Reel Stories

February 10, 2012

Reading time min

Glenn Matsumura

He's more than 5,800 miles from Red Square, but Steven Barnes couldn't get much closer to the raw material of Soviet history. A PhD student working on a dissertation in Russian studies, Barnes is sifting through the newest batch of microfilm to arrive from the Moscow archives. Each frame tells a story. "There's no one thing I'm searching for," he says, deftly loading another reel onto a microfilm reader. "But there are a lot of little surprises along the way."

Barnes's research focuses on a place in northern Kazakhstan called Karlag, which was one of the largest prison camps in the vast detention system known as the gulag. By studying this camp's inner workings from the 1930s to the 1950s, Barnes, 28, hopes to gain new insight into the way Soviet authorities used imprisonment and political education as a tool of mass social control.
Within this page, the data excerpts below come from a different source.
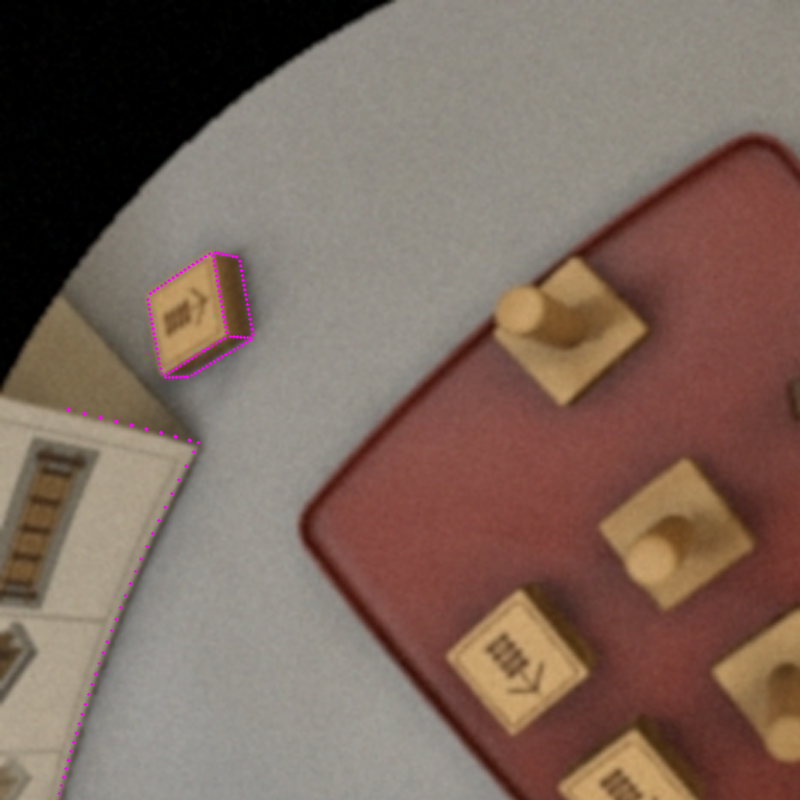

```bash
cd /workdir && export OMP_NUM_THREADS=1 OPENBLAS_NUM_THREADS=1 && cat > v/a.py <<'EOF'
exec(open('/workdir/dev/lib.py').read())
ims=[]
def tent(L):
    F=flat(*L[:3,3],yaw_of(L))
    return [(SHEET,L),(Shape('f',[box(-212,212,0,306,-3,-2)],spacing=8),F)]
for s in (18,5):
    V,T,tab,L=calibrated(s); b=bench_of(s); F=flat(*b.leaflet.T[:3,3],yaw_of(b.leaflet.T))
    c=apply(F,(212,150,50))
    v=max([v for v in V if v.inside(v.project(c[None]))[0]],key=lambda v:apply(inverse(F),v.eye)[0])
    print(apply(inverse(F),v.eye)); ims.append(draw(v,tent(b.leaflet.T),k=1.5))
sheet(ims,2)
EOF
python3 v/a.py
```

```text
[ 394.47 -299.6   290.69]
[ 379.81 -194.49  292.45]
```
Lately he's been spending four days a week here in the hushed reading room of the Hoover Institution. And he's almost alone. Since the archives opened in 1994, about 60 scholars have come to pore over the records. Although they are open to the public, the existence of the collection is not widely known.

Barnes pulls up a letter written in 1942 by Lavrenti Beria, chief of Stalin's enormous security network from 1938 to 1953. The letter -- an account of prisoners captured and killed after an armed uprising -- was intended as a warning to camp superintendents around the Soviet Union. "What's interesting about this is the hardening of the regime against the inmates," Barnes says. "Most of the prisoners left in the camps at this point in the war were political prisoners. Many of the common criminals had been let out to join the army."

The documents Barnes examines run from the tragic to the absurd. There's the handwritten table of camp death rates (from 1941-44, some 822,000 prisoners died, a rate of about 18 percent per year). A few reels later, he stumbles on a brochure trumpeting the "redemption" of prisoners who became model Soviet citizens. He has discovered that the social life in the camp mirrored the outside world. There were theatrical performances, ethnic dances and camp newspapers -- all carefully documented and now available on microfilm.

Next year Barnes is headed to Kazakhstan, where he'll delve into local records about the camp. But he'll skip the Soviet archives in Moscow. "If I need one of those documents," he says, "I can just come down here."